ROME – Weeks after its release on HBO, Paolo Sorrentino’s “The New Pope” series is already sparking blowback for the opening scene, during which a group of young nuns dance provocatively in sexy white nighties beneath a giant crucifix in an old monastery in Venice.
Images of the nuns gyrating to flashing strobe lights and club music beneath the fluorescent crucifix have gone viral, but they hit a sour note with the Patriarch Francesco Moraglia of Venice.
In a Jan. 13 statement issued by Father Gianmatteo Caputo, who is in charge of cultural heritage for the Venice patriarchate, the priest called the scene “offensive” and “lacking a narrative context that justifies the reason and the content.”
Released Jan. 10 on Italian station Sky Atlantic, the series is a follow-up to 2016’s “The Young Pope,” which starred Jude Law as Pius XIII. In the new series, John Malkovich plays the role of a titular pope that takes office as John Paul III after Law’s character enters a coma following a heart attack.

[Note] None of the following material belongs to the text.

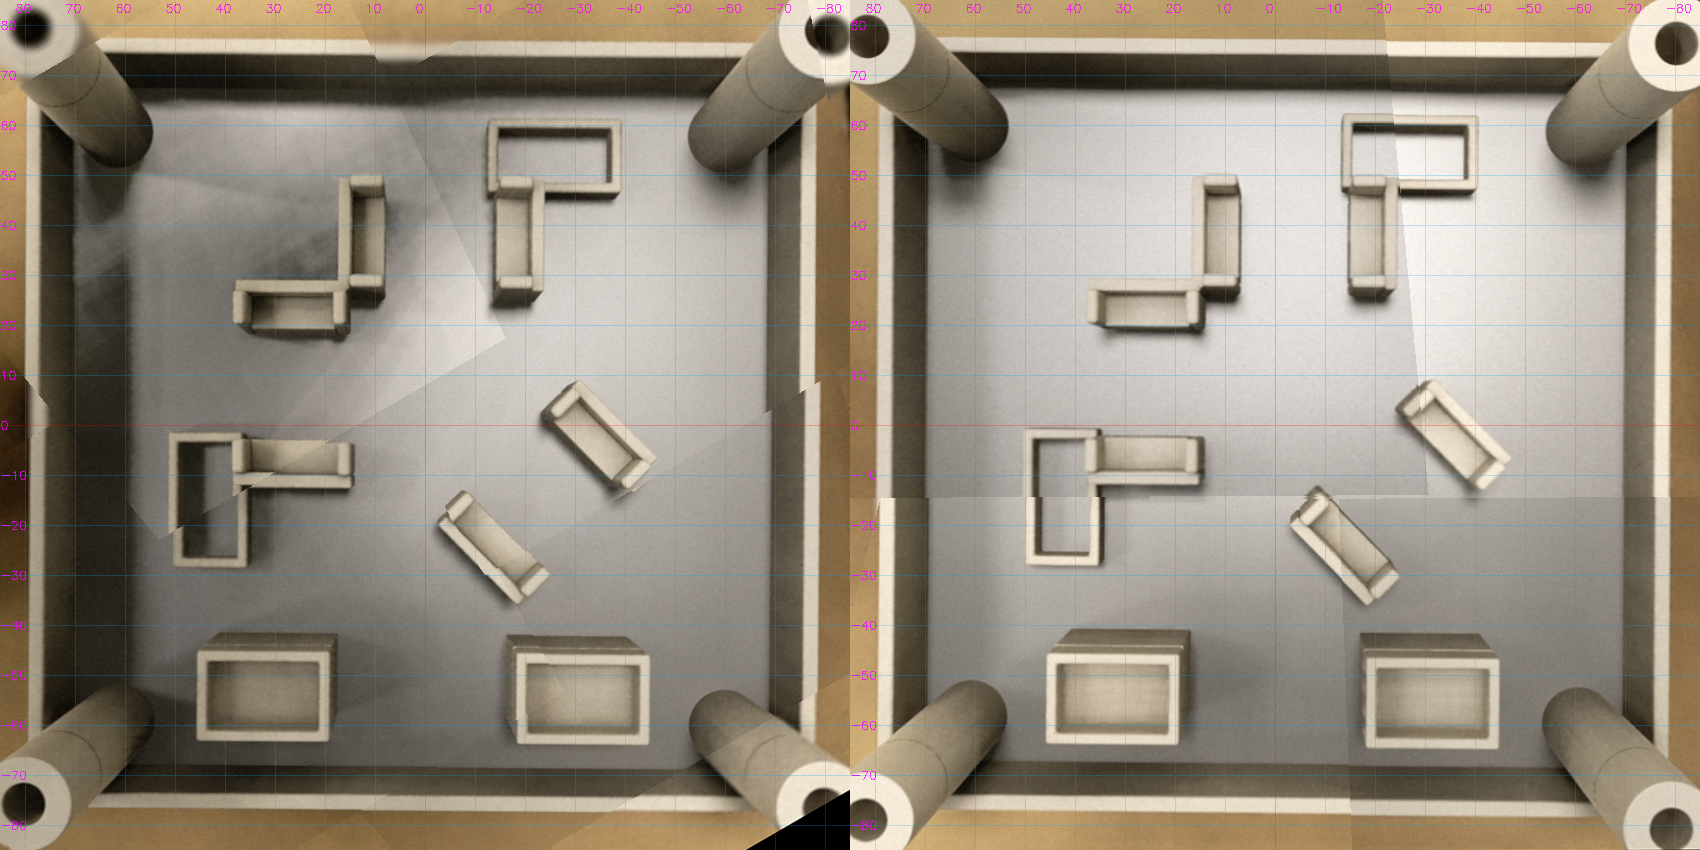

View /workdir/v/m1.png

Caputo acknowledged that the series is “fantasy” and that Sorrentino, known for his theatrical visuals, orchestrated the scene as he did “to provoke controversial, at times irreverent and provocative, reactions.”
However, rather than employing a respectful creativity for the opening scene, “what is offered to the viewers is only a shot similar to a music video made in a fundamental place of history and monastic tradition in Venice,” he said, adding that the monastery was “transformed into a sort of stage for a dance with winking and allusive content, placed under the Christian symbol par excellence, the cross.”

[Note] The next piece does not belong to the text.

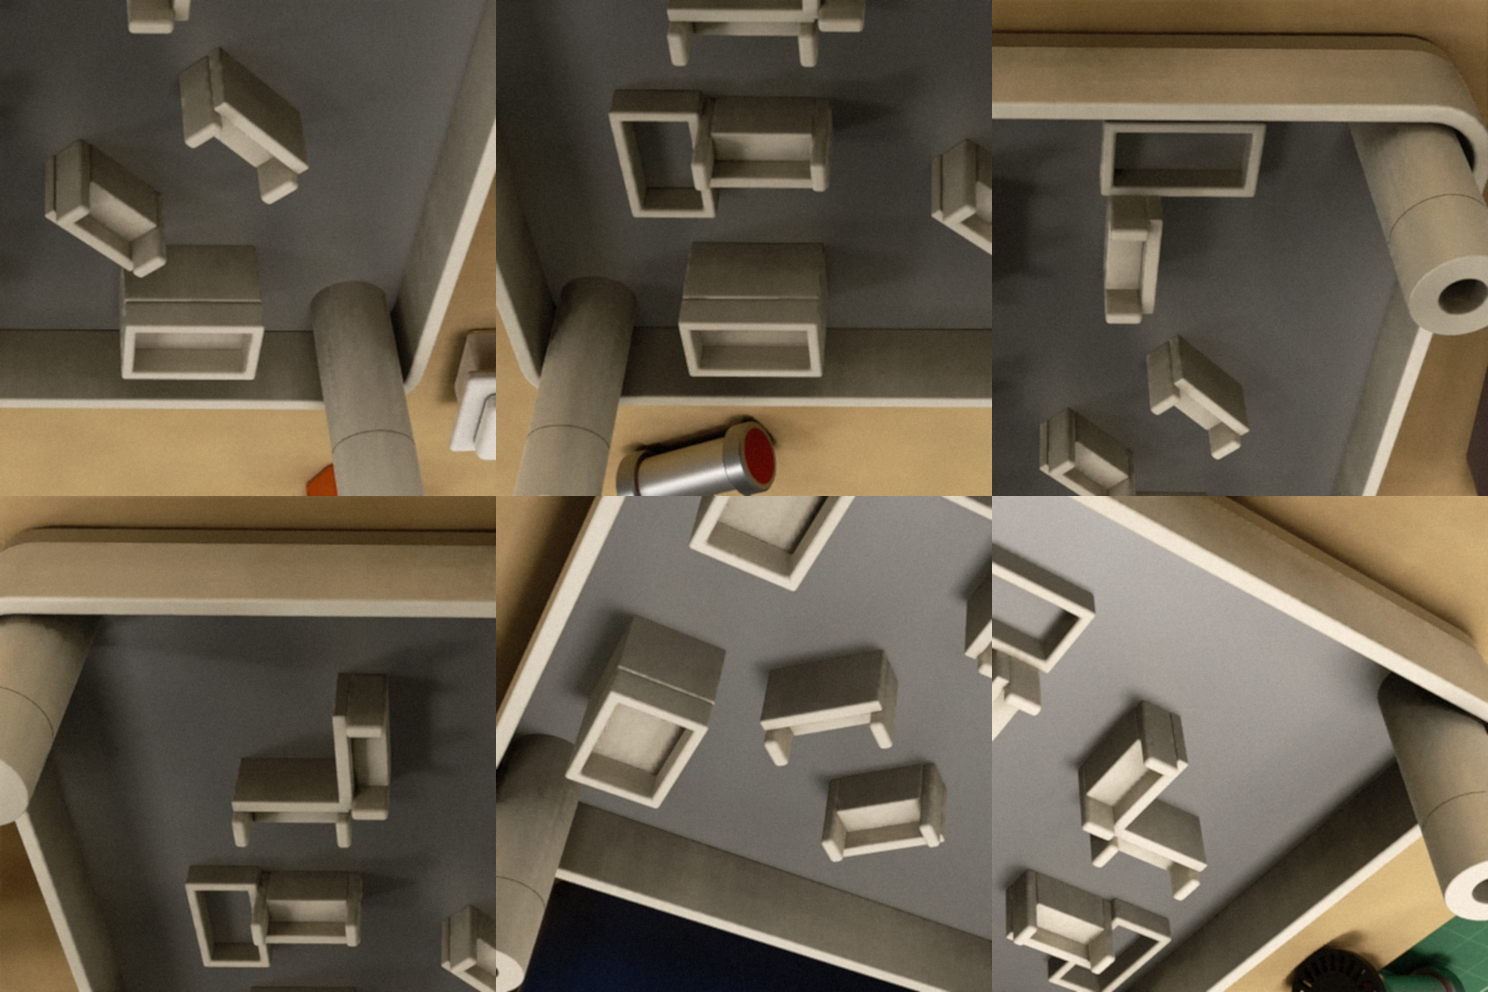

“We are faced with an episode which offends and profanes the reference to the symbol of the cross and which is inappropriate because it is based on the free will to provoke and cause reaction,” Caputo said, adding that in his evaluation, it’s not worth it to both with censorship.
Instead, he urged viewers to ignore the scene so as not to cause a reaction, which is the directors’ aim.
“It would have been advisable,” Caputo said, “not to allow the use of that space of high historical and symbolic value for filming.”